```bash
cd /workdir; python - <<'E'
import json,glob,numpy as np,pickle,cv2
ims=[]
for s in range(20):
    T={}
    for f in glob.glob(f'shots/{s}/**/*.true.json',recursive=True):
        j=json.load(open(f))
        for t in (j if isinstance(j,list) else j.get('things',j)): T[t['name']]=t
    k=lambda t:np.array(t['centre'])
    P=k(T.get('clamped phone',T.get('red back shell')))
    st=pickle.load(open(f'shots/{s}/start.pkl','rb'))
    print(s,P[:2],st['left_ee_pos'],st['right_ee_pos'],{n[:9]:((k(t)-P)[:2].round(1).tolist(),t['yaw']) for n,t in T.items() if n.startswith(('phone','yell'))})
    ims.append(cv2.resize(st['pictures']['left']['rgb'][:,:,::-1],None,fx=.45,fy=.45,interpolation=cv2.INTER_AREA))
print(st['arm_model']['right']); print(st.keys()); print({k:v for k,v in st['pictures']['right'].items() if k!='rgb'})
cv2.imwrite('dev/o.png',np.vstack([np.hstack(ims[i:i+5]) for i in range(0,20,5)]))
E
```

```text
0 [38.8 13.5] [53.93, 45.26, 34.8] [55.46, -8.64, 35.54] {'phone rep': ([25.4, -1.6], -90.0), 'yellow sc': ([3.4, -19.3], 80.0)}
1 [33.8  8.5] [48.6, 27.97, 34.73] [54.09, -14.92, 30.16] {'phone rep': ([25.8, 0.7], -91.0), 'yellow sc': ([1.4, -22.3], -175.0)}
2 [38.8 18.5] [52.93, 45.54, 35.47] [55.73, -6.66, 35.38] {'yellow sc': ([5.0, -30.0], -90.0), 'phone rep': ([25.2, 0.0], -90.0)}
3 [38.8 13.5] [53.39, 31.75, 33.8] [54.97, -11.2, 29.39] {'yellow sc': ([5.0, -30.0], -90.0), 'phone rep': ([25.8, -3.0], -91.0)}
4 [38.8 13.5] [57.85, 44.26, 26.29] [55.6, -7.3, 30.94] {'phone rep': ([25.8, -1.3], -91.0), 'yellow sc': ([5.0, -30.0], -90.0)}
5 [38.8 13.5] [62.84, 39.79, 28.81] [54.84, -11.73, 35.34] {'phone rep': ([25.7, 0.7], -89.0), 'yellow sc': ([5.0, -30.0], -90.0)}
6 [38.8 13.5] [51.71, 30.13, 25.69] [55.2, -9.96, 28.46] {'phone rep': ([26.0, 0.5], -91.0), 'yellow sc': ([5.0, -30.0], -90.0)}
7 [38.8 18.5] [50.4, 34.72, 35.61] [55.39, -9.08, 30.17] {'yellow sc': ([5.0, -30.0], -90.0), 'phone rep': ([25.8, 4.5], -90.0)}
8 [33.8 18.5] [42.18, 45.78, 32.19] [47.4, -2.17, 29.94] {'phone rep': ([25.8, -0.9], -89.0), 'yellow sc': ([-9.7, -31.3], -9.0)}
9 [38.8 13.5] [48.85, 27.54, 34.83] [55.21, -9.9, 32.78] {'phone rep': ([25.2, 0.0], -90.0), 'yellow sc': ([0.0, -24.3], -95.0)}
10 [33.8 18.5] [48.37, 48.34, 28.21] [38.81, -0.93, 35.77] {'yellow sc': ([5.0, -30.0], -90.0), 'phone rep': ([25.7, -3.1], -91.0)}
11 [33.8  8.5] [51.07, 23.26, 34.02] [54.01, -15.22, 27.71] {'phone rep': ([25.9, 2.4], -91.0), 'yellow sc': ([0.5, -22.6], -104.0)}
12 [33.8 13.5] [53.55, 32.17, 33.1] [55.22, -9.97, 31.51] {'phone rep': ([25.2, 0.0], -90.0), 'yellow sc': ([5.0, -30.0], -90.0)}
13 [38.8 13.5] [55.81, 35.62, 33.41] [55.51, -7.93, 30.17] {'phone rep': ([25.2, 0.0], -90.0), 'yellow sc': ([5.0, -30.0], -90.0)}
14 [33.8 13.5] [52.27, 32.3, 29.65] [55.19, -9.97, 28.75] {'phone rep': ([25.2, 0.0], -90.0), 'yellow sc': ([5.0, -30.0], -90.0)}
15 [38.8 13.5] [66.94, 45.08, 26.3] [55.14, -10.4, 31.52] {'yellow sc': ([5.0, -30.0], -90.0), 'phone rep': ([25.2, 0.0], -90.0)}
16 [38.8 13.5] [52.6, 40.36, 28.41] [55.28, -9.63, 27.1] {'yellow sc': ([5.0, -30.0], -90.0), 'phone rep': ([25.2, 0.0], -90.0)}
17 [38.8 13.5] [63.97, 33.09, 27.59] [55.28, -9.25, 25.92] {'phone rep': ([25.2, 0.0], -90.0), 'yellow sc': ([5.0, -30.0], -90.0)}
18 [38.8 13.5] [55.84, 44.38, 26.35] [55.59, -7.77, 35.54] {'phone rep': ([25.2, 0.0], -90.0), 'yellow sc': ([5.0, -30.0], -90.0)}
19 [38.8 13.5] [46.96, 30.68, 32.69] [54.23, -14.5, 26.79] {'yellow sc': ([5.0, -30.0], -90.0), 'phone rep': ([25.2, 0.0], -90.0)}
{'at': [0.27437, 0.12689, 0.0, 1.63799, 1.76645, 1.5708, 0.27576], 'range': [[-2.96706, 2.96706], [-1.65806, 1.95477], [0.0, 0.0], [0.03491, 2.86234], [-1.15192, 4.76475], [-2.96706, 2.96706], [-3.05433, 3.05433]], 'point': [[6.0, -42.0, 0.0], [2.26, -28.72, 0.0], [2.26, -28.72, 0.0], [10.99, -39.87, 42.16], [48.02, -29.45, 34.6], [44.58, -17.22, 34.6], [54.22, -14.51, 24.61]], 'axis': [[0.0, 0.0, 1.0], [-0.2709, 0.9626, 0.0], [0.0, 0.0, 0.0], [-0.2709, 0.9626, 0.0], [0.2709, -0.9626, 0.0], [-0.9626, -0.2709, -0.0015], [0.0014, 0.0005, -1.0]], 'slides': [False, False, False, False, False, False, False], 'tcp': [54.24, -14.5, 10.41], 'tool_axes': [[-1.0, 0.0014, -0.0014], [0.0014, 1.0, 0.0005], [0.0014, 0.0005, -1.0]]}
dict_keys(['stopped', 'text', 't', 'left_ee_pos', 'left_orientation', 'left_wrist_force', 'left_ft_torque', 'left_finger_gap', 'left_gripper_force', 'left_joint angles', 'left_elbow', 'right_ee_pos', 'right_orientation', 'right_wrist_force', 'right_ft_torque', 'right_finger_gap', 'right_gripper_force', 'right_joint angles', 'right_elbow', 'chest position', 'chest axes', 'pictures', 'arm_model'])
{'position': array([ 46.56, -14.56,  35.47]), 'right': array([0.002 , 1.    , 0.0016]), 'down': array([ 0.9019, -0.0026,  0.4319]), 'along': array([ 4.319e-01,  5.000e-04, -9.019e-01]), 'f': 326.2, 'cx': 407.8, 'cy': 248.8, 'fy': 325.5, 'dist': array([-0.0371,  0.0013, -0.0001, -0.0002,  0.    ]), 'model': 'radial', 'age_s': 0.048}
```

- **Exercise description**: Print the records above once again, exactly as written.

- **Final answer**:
```bash
cd /workdir; python - <<'E'
import json,glob,numpy as np,pickle,cv2
ims=[]
for s in range(20):
    T={}
    for f in glob.glob(f'shots/{s}/**/*.true.json',recursive=True):
        j=json.load(open(f))
        for t in (j if isinstance(j,list) else j.get('things',j)): T[t['name']]=t
    k=lambda t:np.array(t['centre'])
    P=k(T.get('clamped phone',T.get('red back shell')))
    st=pickle.load(open(f'shots/{s}/start.pkl','rb'))
    print(s,P[:2],st['left_ee_pos'],st['right_ee_pos'],{n[:9]:((k(t)-P)[:2].round(1).tolist(),t['yaw']) for n,t in T.items() if n.startswith(('phone','yell'))})
    ims.append(cv2.resize(st['pictures']['left']['rgb'][:,:,::-1],None,fx=.45,fy=.45,interpolation=cv2.INTER_AREA))
print(st['arm_model']['right']); print(st.keys()); print({k:v for k,v in st['pictures']['right'].items() if k!='rgb'})
cv2.imwrite('dev/o.png',np.vstack([np.hstack(ims[i:i+5]) for i in range(0,20,5)]))
E
```

```text
0 [38.8 13.5] [53.93, 45.26, 34.8] [55.46, -8.64, 35.54] {'phone rep': ([25.4, -1.6], -90.0), 'yellow sc': ([3.4, -19.3], 80.0)}
1 [33.8  8.5] [48.6, 27.97, 34.73] [54.09, -14.92, 30.16] {'phone rep': ([25.8, 0.7], -91.0), 'yellow sc': ([1.4, -22.3], -175.0)}
2 [38.8 18.5] [52.93, 45.54, 35.47] [55.73, -6.66, 35.38] {'yellow sc': ([5.0, -30.0], -90.0), 'phone rep': ([25.2, 0.0], -90.0)}
3 [38.8 13.5] [53.39, 31.75, 33.8] [54.97, -11.2, 29.39] {'yellow sc': ([5.0, -30.0], -90.0), 'phone rep': ([25.8, -3.0], -91.0)}
4 [38.8 13.5] [57.85, 44.26, 26.29] [55.6, -7.3, 30.94] {'phone rep': ([25.8, -1.3], -91.0), 'yellow sc': ([5.0, -30.0], -90.0)}
5 [38.8 13.5] [62.84, 39.79, 28.81] [54.84, -11.73, 35.34] {'phone rep': ([25.7, 0.7], -89.0), 'yellow sc': ([5.0, -30.0], -90.0)}
6 [38.8 13.5] [51.71, 30.13, 25.69] [55.2, -9.96, 28.46] {'phone rep': ([26.0, 0.5], -91.0), 'yellow sc': ([5.0, -30.0], -90.0)}
7 [38.8 18.5] [50.4, 34.72, 35.61] [55.39, -9.08, 30.17] {'yellow sc': ([5.0, -30.0], -90.0), 'phone rep': ([25.8, 4.5], -90.0)}
8 [33.8 18.5] [42.18, 45.78, 32.19] [47.4, -2.17, 29.94] {'phone rep': ([25.8, -0.9], -89.0), 'yellow sc': ([-9.7, -31.3], -9.0)}
9 [38.8 13.5] [48.85, 27.54, 34.83] [55.21, -9.9, 32.78] {'phone rep': ([25.2, 0.0], -90.0), 'yellow sc': ([0.0, -24.3], -95.0)}
10 [33.8 18.5] [48.37, 48.34, 28.21] [38.81, -0.93, 35.77] {'yellow sc': ([5.0, -30.0], -90.0), 'phone rep': ([25.7, -3.1], -91.0)}
11 [33.8  8.5] [51.07, 23.26, 34.02] [54.01, -15.22, 27.71] {'phone rep': ([25.9, 2.4], -91.0), 'yellow sc': ([0.5, -22.6], -104.0)}
12 [33.8 13.5] [53.55, 32.17, 33.1] [55.22, -9.97, 31.51] {'phone rep': ([25.2, 0.0], -90.0), 'yellow sc': ([5.0, -30.0], -90.0)}
13 [38.8 13.5] [55.81, 35.62, 33.41] [55.51, -7.93, 30.17] {'phone rep': ([25.2, 0.0], -90.0), 'yellow sc': ([5.0, -30.0], -90.0)}
14 [33.8 13.5] [52.27, 32.3, 29.65] [55.19, -9.97, 28.75] {'phone rep': ([25.2, 0.0], -90.0), 'yellow sc': ([5.0, -30.0], -90.0)}
15 [38.8 13.5] [66.94, 45.08, 26.3] [55.14, -10.4, 31.52] {'yellow sc': ([5.0, -30.0], -90.0), 'phone rep': ([25.2, 0.0], -90.0)}
16 [38.8 13.5] [52.6, 40.36, 28.41] [55.28, -9.63, 27.1] {'yellow sc': ([5.0, -30.0], -90.0), 'phone rep': ([25.2, 0.0], -90.0)}
17 [38.8 13.5] [63.97, 33.09, 27.59] [55.28, -9.25, 25.92] {'phone rep': ([25.2, 0.0], -90.0), 'yellow sc': ([5.0, -30.0], -90.0)}
18 [38.8 13.5] [55.84, 44.38, 26.35] [55.59, -7.77, 35.54] {'phone rep': ([25.2, 0.0], -90.0), 'yellow sc': ([5.0, -30.0], -90.0)}
19 [38.8 13.5] [46.96, 30.68, 32.69] [54.23, -14.5, 26.79] {'yellow sc': ([5.0, -30.0], -90.0), 'phone rep': ([25.2, 0.0], -90.0)}
{'at': [0.27437, 0.12689, 0.0, 1.63799, 1.76645, 1.5708, 0.27576], 'range': [[-2.96706, 2.96706], [-1.65806, 1.95477], [0.0, 0.0], [0.03491, 2.86234], [-1.15192, 4.76475], [-2.96706, 2.96706], [-3.05433, 3.05433]], 'point': [[6.0, -42.0, 0.0], [2.26, -28.72, 0.0], [2.26, -28.72, 0.0], [10.99, -39.87, 42.16], [48.02, -29.45, 34.6], [44.58, -17.22, 34.6], [54.22, -14.51, 24.61]], 'axis': [[0.0, 0.0, 1.0], [-0.2709, 0.9626, 0.0], [0.0, 0.0, 0.0], [-0.2709, 0.9626, 0.0], [0.2709, -0.9626, 0.0], [-0.9626, -0.2709, -0.0015], [0.0014, 0.0005, -1.0]], 'slides': [False, False, False, False, False, False, False], 'tcp': [54.24, -14.5, 10.41], 'tool_axes': [[-1.0, 0.0014, -0.0014], [0.0014, 1.0, 0.0005], [0.0014, 0.0005, -1.0]]}
dict_keys(['stopped', 'text', 't', 'left_ee_pos', 'left_orientation', 'left_wrist_force', 'left_ft_torque', 'left_finger_gap', 'left_gripper_force', 'left_joint angles', 'left_elbow', 'right_ee_pos', 'right_orientation', 'right_wrist_force', 'right_ft_torque', 'right_finger_gap', 'right_gripper_force', 'right_joint angles', 'right_elbow', 'chest position', 'chest axes', 'pictures', 'arm_model'])
{'position': array([ 46.56, -14.56,  35.47]), 'right': array([0.002 , 1.    , 0.0016]), 'down': array([ 0.9019, -0.0026,  0.4319]), 'along': array([ 4.319e-01,  5.000e-04, -9.019e-01]), 'f': 326.2, 'cx': 407.8, 'cy': 248.8, 'fy': 325.5, 'dist': array([-0.0371,  0.0013, -0.0001, -0.0002,  0.    ]), 'model': 'radial', 'age_s': 0.048}
```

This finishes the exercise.